L’intrigue est un voyage dans l’au-delà. Un ange vint l’emmener pour qu’il voie ce qu’endure l’homme après sa mort physique. Et ce qu’il découvre lui donnait des frissons, bien qu’il en soupçonnât un bout. L’homme a-t-il tout faux de sa vision de l’au-delà ? Des prophètes moisissent-ils en enfer ? Comment sont-ils cet enfer et ce paradis ?…

 

« Même la plus profonde méditation n’a de sens que si elle se rapporte à l’existence de l’homme ici et maintenant »
Karl Jaspers, Initiation à la méthode philosophique

 

1

Cette nuit, une forme m’était apparue en songe. À moitié humaine mais ni homme ni femme, ni blanche ni autre, plutôt d’un teint que je n’arrivais pas à définir, cette vision sema le trouble au plus profond de moi-même. Pourtant, je considère le songe un terrain des tensions refoulées de la journée avec une fenêtre sur le passé dont le mal peut avertir sur d’éventuelles conséquences à l’avenir.

J’activais en bénévole, en mes moments libres, dans un organisme de charité qui distribuait le Panier et la Soupe aux nécessiteux. Je voulais tellement faire quelque chose pour ces malheureux. Peut-être ce souhait était-il à l’origine de l’apparition.

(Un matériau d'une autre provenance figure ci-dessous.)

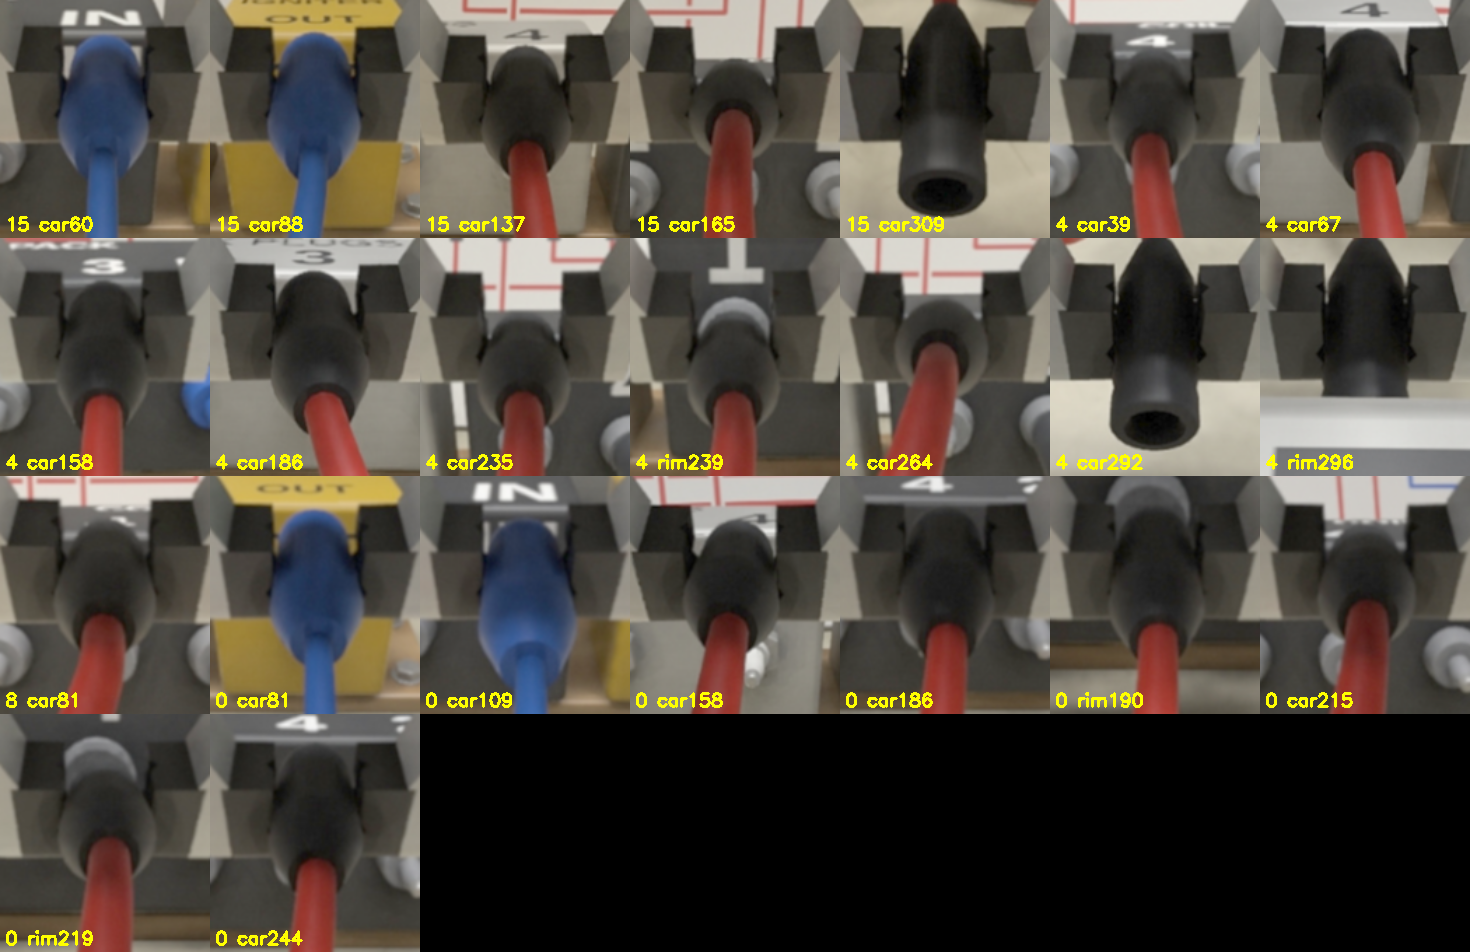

Dans le local on distribuait le panier pour les foyers et les couples en difficulté. La plupart avaient des mines abattues de gens désespérés. On aurait dit la fin du monde pour eux. La distribution des repas, dans la cantine, se déroulait dans le même climat de désespoir. On faisait la file et mangeait en silence. Avec des apparences à la limite du repoussant, de certains, on affichait des yeux hagards ou un regard perdu dans la soupe ou ailleurs. Il était rare de voir un sourire et quand il se produisait, c’est un demi-sourire qu’on retirait vite ou que l’on gardait figé longtemps après.

C’était l’hiver et cette année il était rude. Les lieux de distribution des dons étaient pris d’assaut. Il y venait des clochards, des alcooliques, des malades mentaux, et des salariés ou des avares mais en nombre réduit. Nous n’osions pas leur demander de justificatif. La (vraie) charité se fait ou ne se fait pas ; elle se passe du reste.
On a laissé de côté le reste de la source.